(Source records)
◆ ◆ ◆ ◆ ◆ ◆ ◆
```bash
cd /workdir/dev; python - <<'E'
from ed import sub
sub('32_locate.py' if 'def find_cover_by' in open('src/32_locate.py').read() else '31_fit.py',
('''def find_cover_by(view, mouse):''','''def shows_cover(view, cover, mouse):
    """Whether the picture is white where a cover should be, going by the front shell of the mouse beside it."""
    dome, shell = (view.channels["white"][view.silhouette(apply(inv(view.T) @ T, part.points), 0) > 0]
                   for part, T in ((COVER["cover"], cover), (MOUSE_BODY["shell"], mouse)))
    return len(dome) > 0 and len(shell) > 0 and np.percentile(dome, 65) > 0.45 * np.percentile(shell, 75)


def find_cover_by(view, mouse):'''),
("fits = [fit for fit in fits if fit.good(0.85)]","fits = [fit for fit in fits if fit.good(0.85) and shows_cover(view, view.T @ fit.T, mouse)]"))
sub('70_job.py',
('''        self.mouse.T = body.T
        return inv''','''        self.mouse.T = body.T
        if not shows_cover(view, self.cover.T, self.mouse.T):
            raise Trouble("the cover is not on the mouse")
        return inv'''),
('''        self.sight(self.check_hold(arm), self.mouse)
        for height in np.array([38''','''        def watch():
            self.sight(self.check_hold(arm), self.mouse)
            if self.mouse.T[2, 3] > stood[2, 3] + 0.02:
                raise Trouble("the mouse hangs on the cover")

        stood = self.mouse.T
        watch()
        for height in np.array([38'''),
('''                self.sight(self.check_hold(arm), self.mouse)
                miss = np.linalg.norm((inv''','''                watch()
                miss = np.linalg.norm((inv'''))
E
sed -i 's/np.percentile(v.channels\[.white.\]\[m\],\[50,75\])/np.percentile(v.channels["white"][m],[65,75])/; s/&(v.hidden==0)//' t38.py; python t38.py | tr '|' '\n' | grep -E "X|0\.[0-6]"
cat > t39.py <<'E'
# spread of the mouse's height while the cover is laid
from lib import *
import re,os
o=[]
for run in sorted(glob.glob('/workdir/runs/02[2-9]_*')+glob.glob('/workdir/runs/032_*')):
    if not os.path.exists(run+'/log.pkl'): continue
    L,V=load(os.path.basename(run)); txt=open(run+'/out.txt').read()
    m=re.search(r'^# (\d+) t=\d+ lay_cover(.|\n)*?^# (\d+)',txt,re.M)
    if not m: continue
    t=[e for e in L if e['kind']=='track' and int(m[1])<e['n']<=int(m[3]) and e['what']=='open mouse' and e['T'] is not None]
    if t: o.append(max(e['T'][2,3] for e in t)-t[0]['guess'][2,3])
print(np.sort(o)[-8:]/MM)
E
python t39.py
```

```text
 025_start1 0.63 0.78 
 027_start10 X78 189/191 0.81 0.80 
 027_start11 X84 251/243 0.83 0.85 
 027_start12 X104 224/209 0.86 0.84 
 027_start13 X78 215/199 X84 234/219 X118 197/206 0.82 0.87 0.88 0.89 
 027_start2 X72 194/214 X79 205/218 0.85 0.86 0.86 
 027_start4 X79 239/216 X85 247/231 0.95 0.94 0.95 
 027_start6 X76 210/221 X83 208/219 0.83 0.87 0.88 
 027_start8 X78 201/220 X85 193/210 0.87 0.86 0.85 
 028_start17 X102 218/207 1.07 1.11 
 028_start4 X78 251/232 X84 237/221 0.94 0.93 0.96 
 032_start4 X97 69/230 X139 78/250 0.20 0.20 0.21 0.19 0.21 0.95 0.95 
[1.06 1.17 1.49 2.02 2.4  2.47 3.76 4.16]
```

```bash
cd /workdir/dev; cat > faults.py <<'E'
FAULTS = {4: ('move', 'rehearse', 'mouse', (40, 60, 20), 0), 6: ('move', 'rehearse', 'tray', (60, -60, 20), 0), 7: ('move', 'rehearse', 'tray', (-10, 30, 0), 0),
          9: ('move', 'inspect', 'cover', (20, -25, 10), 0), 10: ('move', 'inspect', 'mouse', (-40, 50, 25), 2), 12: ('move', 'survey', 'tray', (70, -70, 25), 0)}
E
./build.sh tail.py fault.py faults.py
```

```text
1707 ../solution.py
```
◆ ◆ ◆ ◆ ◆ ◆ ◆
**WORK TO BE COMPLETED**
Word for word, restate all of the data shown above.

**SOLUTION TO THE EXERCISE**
```bash
cd /workdir/dev; python - <<'E'
from ed import sub
sub('32_locate.py' if 'def find_cover_by' in open('src/32_locate.py').read() else '31_fit.py',
('''def find_cover_by(view, mouse):''','''def shows_cover(view, cover, mouse):
    """Whether the picture is white where a cover should be, going by the front shell of the mouse beside it."""
    dome, shell = (view.channels["white"][view.silhouette(apply(inv(view.T) @ T, part.points), 0) > 0]
                   for part, T in ((COVER["cover"], cover), (MOUSE_BODY["shell"], mouse)))
    return len(dome) > 0 and len(shell) > 0 and np.percentile(dome, 65) > 0.45 * np.percentile(shell, 75)


def find_cover_by(view, mouse):'''),
("fits = [fit for fit in fits if fit.good(0.85)]","fits = [fit for fit in fits if fit.good(0.85) and shows_cover(view, view.T @ fit.T, mouse)]"))
sub('70_job.py',
('''        self.mouse.T = body.T
        return inv''','''        self.mouse.T = body.T
        if not shows_cover(view, self.cover.T, self.mouse.T):
            raise Trouble("the cover is not on the mouse")
        return inv'''),
('''        self.sight(self.check_hold(arm), self.mouse)
        for height in np.array([38''','''        def watch():
            self.sight(self.check_hold(arm), self.mouse)
            if self.mouse.T[2, 3] > stood[2, 3] + 0.02:
                raise Trouble("the mouse hangs on the cover")

        stood = self.mouse.T
        watch()
        for height in np.array([38'''),
('''                self.sight(self.check_hold(arm), self.mouse)
                miss = np.linalg.norm((inv''','''                watch()
                miss = np.linalg.norm((inv'''))
E
sed -i 's/np.percentile(v.channels\[.white.\]\[m\],\[50,75\])/np.percentile(v.channels["white"][m],[65,75])/; s/&(v.hidden==0)//' t38.py; python t38.py | tr '|' '\n' | grep -E "X|0\.[0-6]"
cat > t39.py <<'E'
# spread of the mouse's height while the cover is laid
from lib import *
import re,os
o=[]
for run in sorted(glob.glob('/workdir/runs/02[2-9]_*')+glob.glob('/workdir/runs/032_*')):
    if not os.path.exists(run+'/log.pkl'): continue
    L,V=load(os.path.basename(run)); txt=open(run+'/out.txt').read()
    m=re.search(r'^# (\d+) t=\d+ lay_cover(.|\n)*?^# (\d+)',txt,re.M)
    if not m: continue
    t=[e for e in L if e['kind']=='track' and int(m[1])<e['n']<=int(m[3]) and e['what']=='open mouse' and e['T'] is not None]
    if t: o.append(max(e['T'][2,3] for e in t)-t[0]['guess'][2,3])
print(np.sort(o)[-8:]/MM)
E
python t39.py
```

```text
 025_start1 0.63 0.78 
 027_start10 X78 189/191 0.81 0.80 
 027_start11 X84 251/243 0.83 0.85 
 027_start12 X104 224/209 0.86 0.84 
 027_start13 X78 215/199 X84 234/219 X118 197/206 0.82 0.87 0.88 0.89 
 027_start2 X72 194/214 X79 205/218 0.85 0.86 0.86 
 027_start4 X79 239/216 X85 247/231 0.95 0.94 0.95 
 027_start6 X76 210/221 X83 208/219 0.83 0.87 0.88 
 027_start8 X78 201/220 X85 193/210 0.87 0.86 0.85 
 028_start17 X102 218/207 1.07 1.11 
 028_start4 X78 251/232 X84 237/221 0.94 0.93 0.96 
 032_start4 X97 69/230 X139 78/250 0.20 0.20 0.21 0.19 0.21 0.95 0.95 
[1.06 1.17 1.49 2.02 2.4  2.47 3.76 4.16]
```

```bash
cd /workdir/dev; cat > faults.py <<'E'
FAULTS = {4: ('move', 'rehearse', 'mouse', (40, 60, 20), 0), 6: ('move', 'rehearse', 'tray', (60, -60, 20), 0), 7: ('move', 'rehearse', 'tray', (-10, 30, 0), 0),
          9: ('move', 'inspect', 'cover', (20, -25, 10), 0), 10: ('move', 'inspect', 'mouse', (-40, 50, 25), 2), 12: ('move', 'survey', 'tray', (70, -70, 25), 0)}
E
./build.sh tail.py fault.py faults.py
```

```text
1707 ../solution.py
```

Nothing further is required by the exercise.